Calculates the fraction of reads from cross-sample contamination based on summary tables from getpileupsummaries. Output to be used with filtermutectcalls.

Input

name:type
description
pattern

meta:map

Groovy Map containing sample information e.g. [ id:‘test’ ]

pileup:file

File containing the pileups summary table of a tumor sample to be used to calculate contamination.

*.pileups.table

matched:file

File containing the pileups summary table of a normal sample that matches with the tumor sample specified in pileup argument.
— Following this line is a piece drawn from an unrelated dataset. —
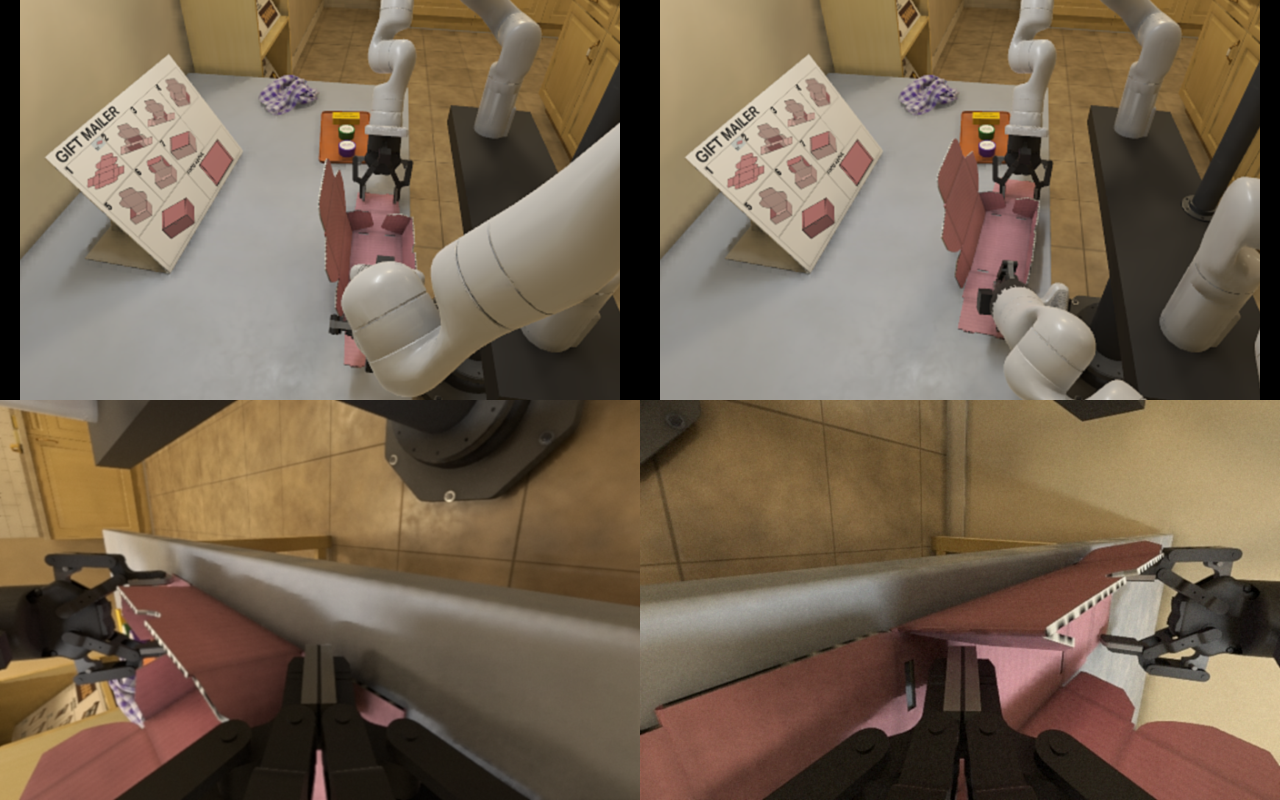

This is an optional input.

*.pileups.table

Output

name:type
description
pattern

contamination

meta:file

File containing the contamination table.

*.contamination.table

*.contamination.table:file

File containing the contamination table.

*.contamination.table

segmentation

meta:file

output table containing segmentation of tumor minor allele fractions (optional)

*.segmentation.table

*.segmentation.table:file

output table containing segmentation of tumor minor allele fractions (optional)

*.segmentation.table

versions

versions.yml:file

File containing software versions

versions.yml

Tools

gatk4
Apache-2.0

Developed in the Data Sciences Platform at the Broad Institute, the toolkit offers a wide variety of tools with a primary focus on variant discovery and genotyping. Its powerful processing engine and high-performance computing features make it capable of taking on projects of any size.